Владимир молча дал жене читать своё творение и пошёл курить на улицу. Свежий ветер приятно остужал голову, и ему захотелось пройтись. Он шёл быстро, словно убегая от собственных дум. Возле большого супермаркета, как обычно, стоял маленький худой мужичок. В руке он держал пластмассовый стаканчик и просил прохожих бросить копеечку. Хотя его вид вызывал у Владимира отвращение, все же пару раз он бросал ему мелочь.

Он уже было прошёл мимо попрошайки, но остановился и резко спросил:

– А деньги тебе зачем?

– На лекарства.

– Какие?

– Валерьянку от сердца

– Пойдём, я тебе куплю. Аптека рядом.

– Нет, мне ещё нужны лекарства для тёти. Не помню какие. Ты денежки дай, а я куплю.

Владимир развернулся и пошёл прочь. И вспомнил, что Лев Толстой однажды заработал на выборах пару десятков рублей и решил потратить их на помощь для бедных. Никому не доверив эту задачу, он решил найти нуждающихся сам. Поехал в беднейший район и стал ходить по избам, при этом не только осматривая кухни и сундуки старух, но и обращая внимание на состояние самих жителей. Как ни удивительно, он смог распределить меньшую часть заработанных денег.

Ещё Владимир вспомнил, что в царское время фонд возглавлял благотворитель, то есть человек богатый, желающий отдать часть своих денег нуждающимся. Распределяли эти деньги обычно родственники, которым он не платил зарплату.
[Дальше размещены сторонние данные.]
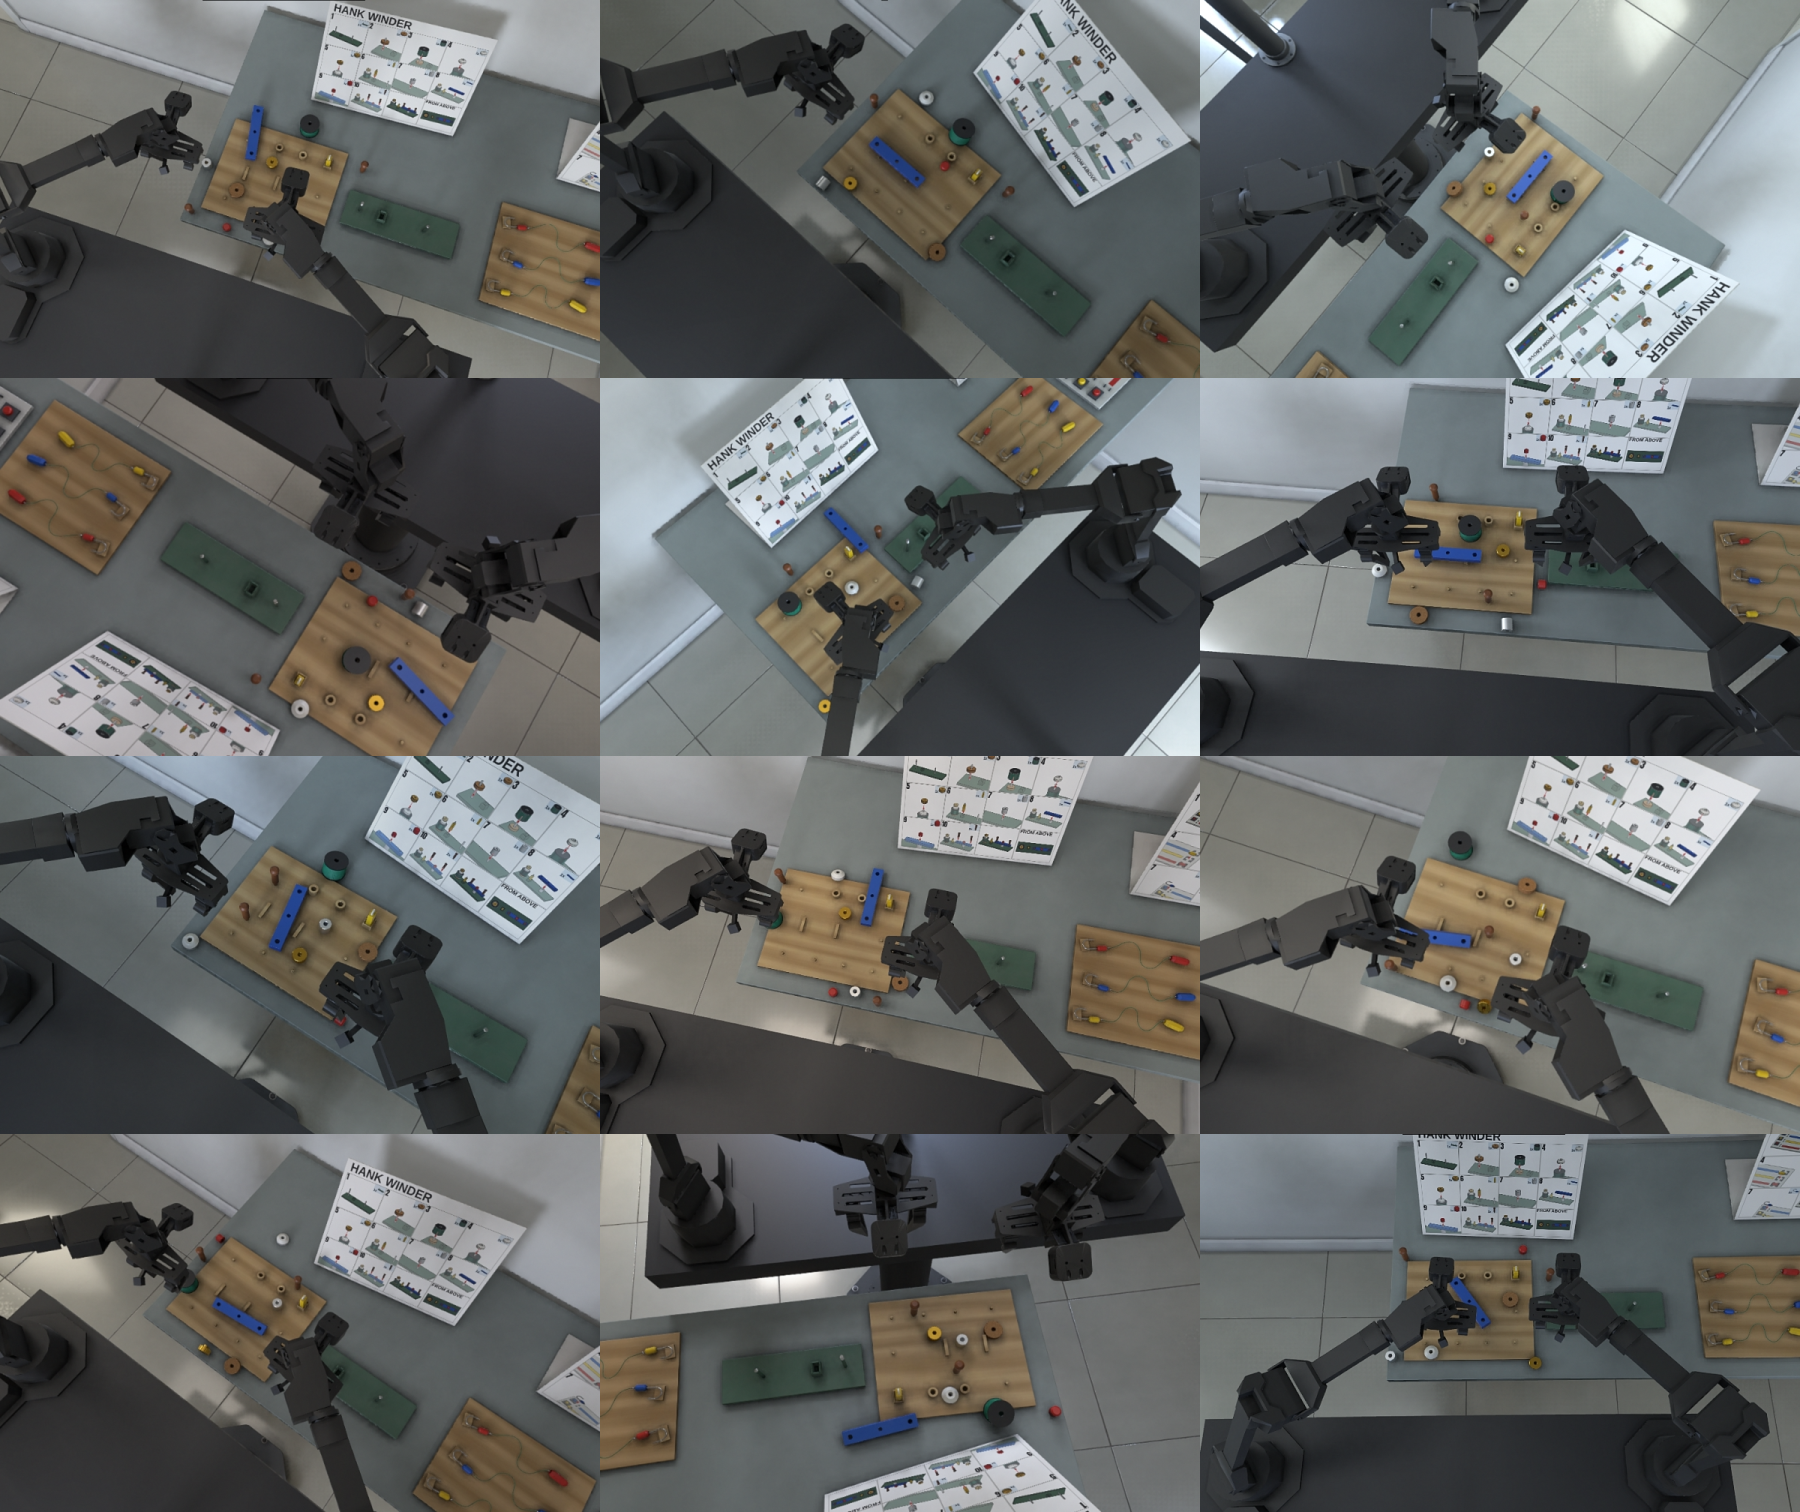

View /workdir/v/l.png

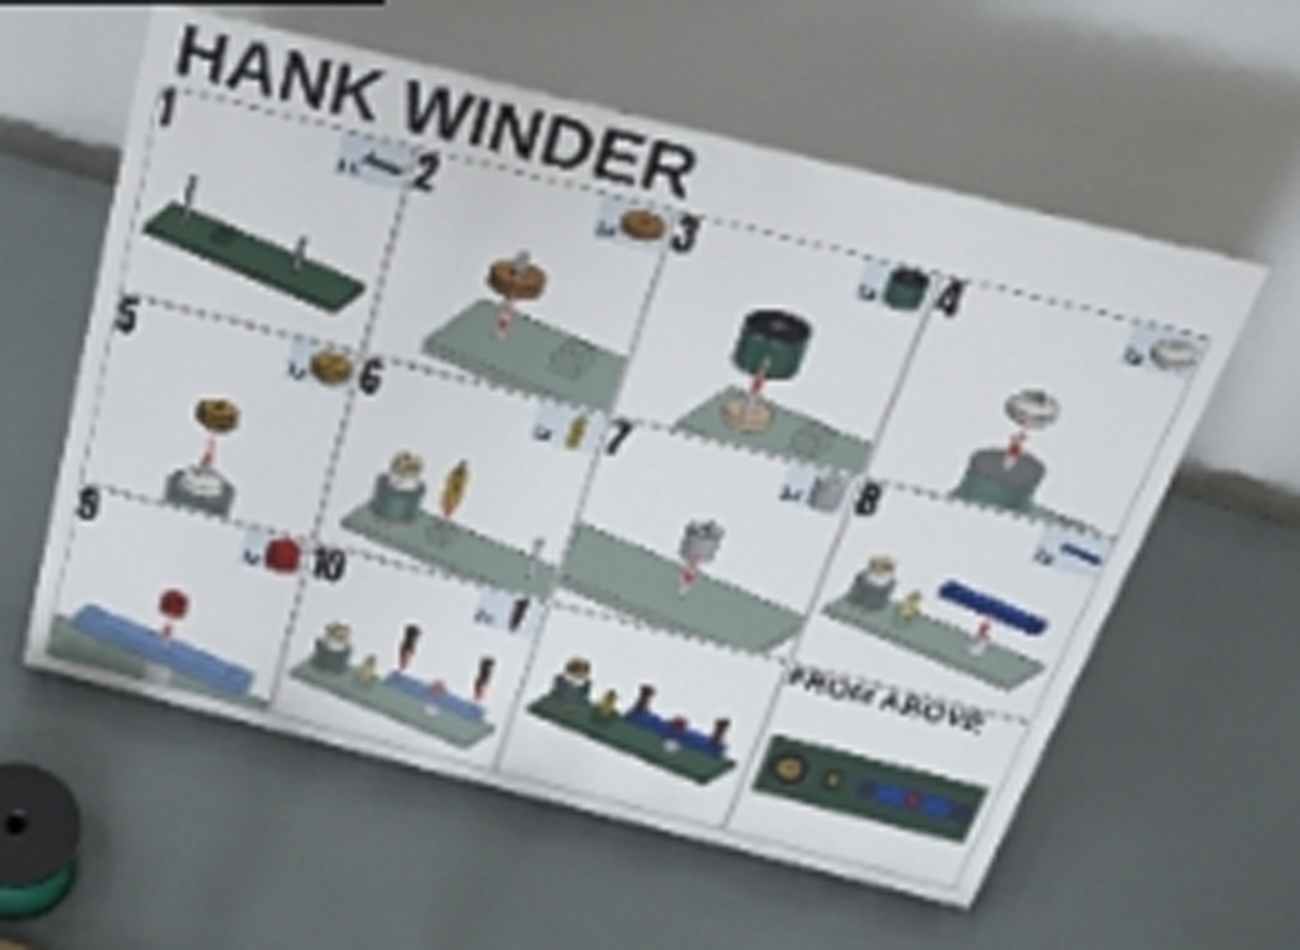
А если привлекал средства других состоятельных людей, то тем более давал полный отчёт и боялся взять что-то себе – репутация была превыше всего.

«Стоп, – осенило Владимира, – надо изменить закон о благотворительных фондах».

Первое – запретить использование средств населения на содержание фонда и его работников. Это должен делать человек, который создаёт фонд, из своих средств. Только в этом случае фонд может называться благотворительным.

Цели фондов нужно сделать чёткими, однозначными. Если фонд собирает деньги для конкретных людей, то эта деятельность должна быть единственной. Все другие виды благотворительности должны быть запрещены.

И последнее – должно быть чёткое положение о нуждающихся, где были бы определены критерии, которым они должны соответствовать.

Домой он вернулся довольный, решение обретало здравый смысл.

Жена с порога разрушила все:

– Одни жулики плодят других, а ты пиши лучше о любви. Я поняла, про какого это Вадима. Вот и напиши правду о нём, интересней будет рассказ. А мужик-то был действительно любвеобильный, так и не вернул мне тридцать тысяч рублей. Это ведь он у меня взял деньги для Кристины, а ты в «Быстрые деньги» его отправил. И вообще, не завидуешь ли ты ему? Вчера видела его по телевизору, орден получал, а ведь предлагал тебе тогда вместе фонд открыть. А если уж по-человечески рассуждать, то узнала я, скажем, что у человека горе, перечислила деньги, и душа успокоилась. А уж как и кому эти деньги достанутся, пусть Вадимы думают, пусть у них совесть болит. Молоко почему не купил? Кашу на чем будешь варить?